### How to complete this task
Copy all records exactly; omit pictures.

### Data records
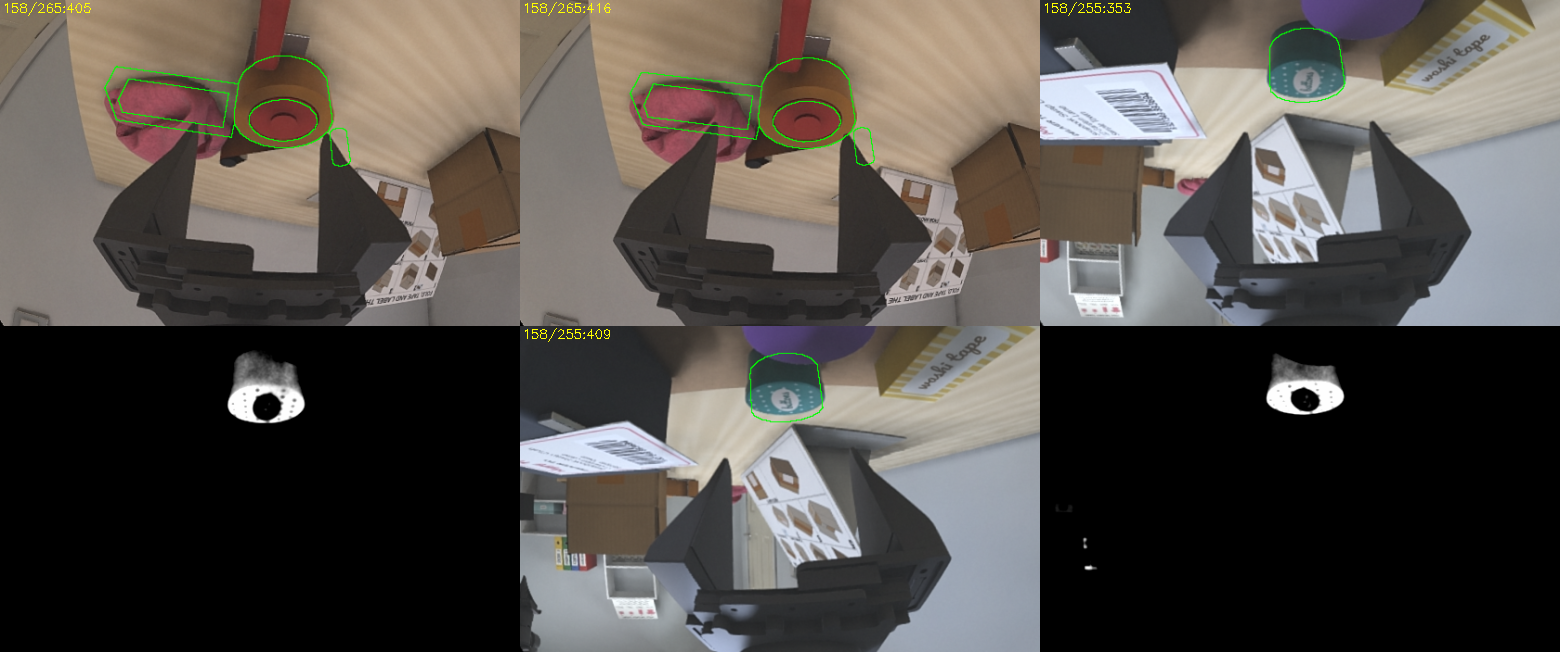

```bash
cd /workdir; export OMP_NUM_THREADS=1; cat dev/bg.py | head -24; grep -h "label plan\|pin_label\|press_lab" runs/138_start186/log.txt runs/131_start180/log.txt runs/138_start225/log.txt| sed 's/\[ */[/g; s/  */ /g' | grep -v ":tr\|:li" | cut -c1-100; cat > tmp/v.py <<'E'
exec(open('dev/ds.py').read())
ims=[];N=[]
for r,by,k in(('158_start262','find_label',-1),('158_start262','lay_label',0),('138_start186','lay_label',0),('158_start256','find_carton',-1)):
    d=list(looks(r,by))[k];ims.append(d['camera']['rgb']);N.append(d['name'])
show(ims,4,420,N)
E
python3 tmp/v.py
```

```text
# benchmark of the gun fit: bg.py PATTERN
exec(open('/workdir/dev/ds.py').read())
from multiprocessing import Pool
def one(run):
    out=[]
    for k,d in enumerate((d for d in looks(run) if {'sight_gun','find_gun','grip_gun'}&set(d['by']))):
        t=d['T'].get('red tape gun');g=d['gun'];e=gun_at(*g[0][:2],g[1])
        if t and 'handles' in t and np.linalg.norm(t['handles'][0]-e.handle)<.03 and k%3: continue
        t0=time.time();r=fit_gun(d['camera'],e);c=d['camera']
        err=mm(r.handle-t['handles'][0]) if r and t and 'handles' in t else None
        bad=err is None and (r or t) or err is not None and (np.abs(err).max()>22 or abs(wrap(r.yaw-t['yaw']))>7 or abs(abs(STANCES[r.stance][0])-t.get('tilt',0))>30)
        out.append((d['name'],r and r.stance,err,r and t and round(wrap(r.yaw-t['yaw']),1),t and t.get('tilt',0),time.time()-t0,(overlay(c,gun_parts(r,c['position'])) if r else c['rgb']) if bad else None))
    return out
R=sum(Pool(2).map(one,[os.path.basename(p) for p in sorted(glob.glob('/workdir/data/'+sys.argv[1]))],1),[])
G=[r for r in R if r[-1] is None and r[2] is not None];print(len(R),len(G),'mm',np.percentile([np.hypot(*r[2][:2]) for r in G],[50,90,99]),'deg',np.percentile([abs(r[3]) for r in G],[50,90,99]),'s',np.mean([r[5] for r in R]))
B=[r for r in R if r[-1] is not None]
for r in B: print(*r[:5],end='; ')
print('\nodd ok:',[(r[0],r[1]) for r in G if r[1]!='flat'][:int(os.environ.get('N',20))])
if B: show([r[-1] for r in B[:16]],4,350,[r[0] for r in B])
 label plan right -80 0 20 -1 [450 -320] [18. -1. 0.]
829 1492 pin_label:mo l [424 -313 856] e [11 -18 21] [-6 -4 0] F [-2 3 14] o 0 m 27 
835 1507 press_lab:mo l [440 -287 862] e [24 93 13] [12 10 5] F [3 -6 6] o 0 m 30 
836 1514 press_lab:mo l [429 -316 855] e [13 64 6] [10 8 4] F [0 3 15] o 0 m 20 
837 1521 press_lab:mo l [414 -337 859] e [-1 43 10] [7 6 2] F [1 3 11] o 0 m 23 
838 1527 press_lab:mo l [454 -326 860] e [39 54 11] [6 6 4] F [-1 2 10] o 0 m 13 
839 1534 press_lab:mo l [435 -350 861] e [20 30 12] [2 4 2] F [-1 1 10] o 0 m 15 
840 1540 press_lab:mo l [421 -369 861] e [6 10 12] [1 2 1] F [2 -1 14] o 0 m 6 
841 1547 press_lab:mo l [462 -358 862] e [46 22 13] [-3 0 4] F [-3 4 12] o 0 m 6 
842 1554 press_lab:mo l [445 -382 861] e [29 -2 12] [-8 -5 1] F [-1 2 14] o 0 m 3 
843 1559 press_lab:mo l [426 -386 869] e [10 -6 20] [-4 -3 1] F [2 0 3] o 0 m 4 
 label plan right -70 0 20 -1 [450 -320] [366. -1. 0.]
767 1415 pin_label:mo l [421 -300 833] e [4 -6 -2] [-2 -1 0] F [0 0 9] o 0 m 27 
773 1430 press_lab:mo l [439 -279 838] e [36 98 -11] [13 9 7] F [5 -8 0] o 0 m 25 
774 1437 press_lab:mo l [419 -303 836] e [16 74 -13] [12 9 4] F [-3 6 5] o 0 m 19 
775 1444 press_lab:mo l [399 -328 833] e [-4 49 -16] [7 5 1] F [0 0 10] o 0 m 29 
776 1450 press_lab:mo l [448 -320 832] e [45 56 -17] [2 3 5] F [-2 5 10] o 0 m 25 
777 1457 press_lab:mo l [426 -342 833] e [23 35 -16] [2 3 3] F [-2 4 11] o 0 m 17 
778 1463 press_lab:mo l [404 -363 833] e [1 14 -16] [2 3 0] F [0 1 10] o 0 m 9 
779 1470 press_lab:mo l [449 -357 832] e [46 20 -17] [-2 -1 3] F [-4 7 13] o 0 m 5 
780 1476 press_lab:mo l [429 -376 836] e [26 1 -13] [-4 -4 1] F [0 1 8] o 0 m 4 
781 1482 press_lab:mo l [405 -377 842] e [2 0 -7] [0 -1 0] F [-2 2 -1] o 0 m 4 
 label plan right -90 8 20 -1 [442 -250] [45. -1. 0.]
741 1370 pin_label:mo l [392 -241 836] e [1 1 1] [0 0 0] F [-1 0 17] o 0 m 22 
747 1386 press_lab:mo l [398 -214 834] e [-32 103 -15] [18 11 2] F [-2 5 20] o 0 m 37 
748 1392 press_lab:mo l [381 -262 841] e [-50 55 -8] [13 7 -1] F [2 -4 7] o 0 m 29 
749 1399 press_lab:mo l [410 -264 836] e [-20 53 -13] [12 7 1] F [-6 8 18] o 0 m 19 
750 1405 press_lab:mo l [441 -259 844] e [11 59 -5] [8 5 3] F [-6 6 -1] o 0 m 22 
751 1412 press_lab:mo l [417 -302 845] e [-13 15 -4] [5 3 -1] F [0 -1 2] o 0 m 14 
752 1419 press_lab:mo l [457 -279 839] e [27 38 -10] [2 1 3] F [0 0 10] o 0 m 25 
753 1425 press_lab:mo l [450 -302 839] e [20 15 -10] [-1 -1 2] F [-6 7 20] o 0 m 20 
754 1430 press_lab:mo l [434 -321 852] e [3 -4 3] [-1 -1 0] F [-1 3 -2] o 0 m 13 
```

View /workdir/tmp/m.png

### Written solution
```bash
cd /workdir; export OMP_NUM_THREADS=1; cat dev/bg.py | head -24; grep -h "label plan\|pin_label\|press_lab" runs/138_start186/log.txt runs/131_start180/log.txt runs/138_start225/log.txt| sed 's/\[ */[/g; s/  */ /g' | grep -v ":tr\|:li" | cut -c1-100; cat > tmp/v.py <<'E'
exec(open('dev/ds.py').read())
ims=[];N=[]
for r,by,k in(('158_start262','find_label',-1),('158_start262','lay_label',0),('138_start186','lay_label',0),('158_start256','find_carton',-1)):
    d=list(looks(r,by))[k];ims.append(d['camera']['rgb']);N.append(d['name'])
show(ims,4,420,N)
E
python3 tmp/v.py
```

```text
# benchmark of the gun fit: bg.py PATTERN
exec(open('/workdir/dev/ds.py').read())
from multiprocessing import Pool
def one(run):
    out=[]
    for k,d in enumerate((d for d in looks(run) if {'sight_gun','find_gun','grip_gun'}&set(d['by']))):
        t=d['T'].get('red tape gun');g=d['gun'];e=gun_at(*g[0][:2],g[1])
        if t and 'handles' in t and np.linalg.norm(t['handles'][0]-e.handle)<.03 and k%3: continue
        t0=time.time();r=fit_gun(d['camera'],e);c=d['camera']
        err=mm(r.handle-t['handles'][0]) if r and t and 'handles' in t else None
        bad=err is None and (r or t) or err is not None and (np.abs(err).max()>22 or abs(wrap(r.yaw-t['yaw']))>7 or abs(abs(STANCES[r.stance][0])-t.get('tilt',0))>30)
        out.append((d['name'],r and r.stance,err,r and t and round(wrap(r.yaw-t['yaw']),1),t and t.get('tilt',0),time.time()-t0,(overlay(c,gun_parts(r,c['position'])) if r else c['rgb']) if bad else None))
    return out
R=sum(Pool(2).map(one,[os.path.basename(p) for p in sorted(glob.glob('/workdir/data/'+sys.argv[1]))],1),[])
G=[r for r in R if r[-1] is None and r[2] is not None];print(len(R),len(G),'mm',np.percentile([np.hypot(*r[2][:2]) for r in G],[50,90,99]),'deg',np.percentile([abs(r[3]) for r in G],[50,90,99]),'s',np.mean([r[5] for r in R]))
B=[r for r in R if r[-1] is not None]
for r in B: print(*r[:5],end='; ')
print('\nodd ok:',[(r[0],r[1]) for r in G if r[1]!='flat'][:int(os.environ.get('N',20))])
if B: show([r[-1] for r in B[:16]],4,350,[r[0] for r in B])
 label plan right -80 0 20 -1 [450 -320] [18. -1. 0.]
829 1492 pin_label:mo l [424 -313 856] e [11 -18 21] [-6 -4 0] F [-2 3 14] o 0 m 27 
835 1507 press_lab:mo l [440 -287 862] e [24 93 13] [12 10 5] F [3 -6 6] o 0 m 30 
836 1514 press_lab:mo l [429 -316 855] e [13 64 6] [10 8 4] F [0 3 15] o 0 m 20 
837 1521 press_lab:mo l [414 -337 859] e [-1 43 10] [7 6 2] F [1 3 11] o 0 m 23 
838 1527 press_lab:mo l [454 -326 860] e [39 54 11] [6 6 4] F [-1 2 10] o 0 m 13 
839 1534 press_lab:mo l [435 -350 861] e [20 30 12] [2 4 2] F [-1 1 10] o 0 m 15 
840 1540 press_lab:mo l [421 -369 861] e [6 10 12] [1 2 1] F [2 -1 14] o 0 m 6 
841 1547 press_lab:mo l [462 -358 862] e [46 22 13] [-3 0 4] F [-3 4 12] o 0 m 6 
842 1554 press_lab:mo l [445 -382 861] e [29 -2 12] [-8 -5 1] F [-1 2 14] o 0 m 3 
843 1559 press_lab:mo l [426 -386 869] e [10 -6 20] [-4 -3 1] F [2 0 3] o 0 m 4 
 label plan right -70 0 20 -1 [450 -320] [366. -1. 0.]
767 1415 pin_label:mo l [421 -300 833] e [4 -6 -2] [-2 -1 0] F [0 0 9] o 0 m 27 
773 1430 press_lab:mo l [439 -279 838] e [36 98 -11] [13 9 7] F [5 -8 0] o 0 m 25 
774 1437 press_lab:mo l [419 -303 836] e [16 74 -13] [12 9 4] F [-3 6 5] o 0 m 19 
775 1444 press_lab:mo l [399 -328 833] e [-4 49 -16] [7 5 1] F [0 0 10] o 0 m 29 
776 1450 press_lab:mo l [448 -320 832] e [45 56 -17] [2 3 5] F [-2 5 10] o 0 m 25 
777 1457 press_lab:mo l [426 -342 833] e [23 35 -16] [2 3 3] F [-2 4 11] o 0 m 17 
778 1463 press_lab:mo l [404 -363 833] e [1 14 -16] [2 3 0] F [0 1 10] o 0 m 9 
779 1470 press_lab:mo l [449 -357 832] e [46 20 -17] [-2 -1 3] F [-4 7 13] o 0 m 5 
780 1476 press_lab:mo l [429 -376 836] e [26 1 -13] [-4 -4 1] F [0 1 8] o 0 m 4 
781 1482 press_lab:mo l [405 -377 842] e [2 0 -7] [0 -1 0] F [-2 2 -1] o 0 m 4 
 label plan right -90 8 20 -1 [442 -250] [45. -1. 0.]
741 1370 pin_label:mo l [392 -241 836] e [1 1 1] [0 0 0] F [-1 0 17] o 0 m 22 
747 1386 press_lab:mo l [398 -214 834] e [-32 103 -15] [18 11 2] F [-2 5 20] o 0 m 37 
748 1392 press_lab:mo l [381 -262 841] e [-50 55 -8] [13 7 -1] F [2 -4 7] o 0 m 29 
749 1399 press_lab:mo l [410 -264 836] e [-20 53 -13] [12 7 1] F [-6 8 18] o 0 m 19 
750 1405 press_lab:mo l [441 -259 844] e [11 59 -5] [8 5 3] F [-6 6 -1] o 0 m 22 
751 1412 press_lab:mo l [417 -302 845] e [-13 15 -4] [5 3 -1] F [0 -1 2] o 0 m 14 
752 1419 press_lab:mo l [457 -279 839] e [27 38 -10] [2 1 3] F [0 0 10] o 0 m 25 
753 1425 press_lab:mo l [450 -302 839] e [20 15 -10] [-1 -1 2] F [-6 7 20] o 0 m 20 
754 1430 press_lab:mo l [434 -321 852] e [3 -4 3] [-1 -1 0] F [-1 3 -2] o 0 m 13 
```

View /workdir/tmp/m.png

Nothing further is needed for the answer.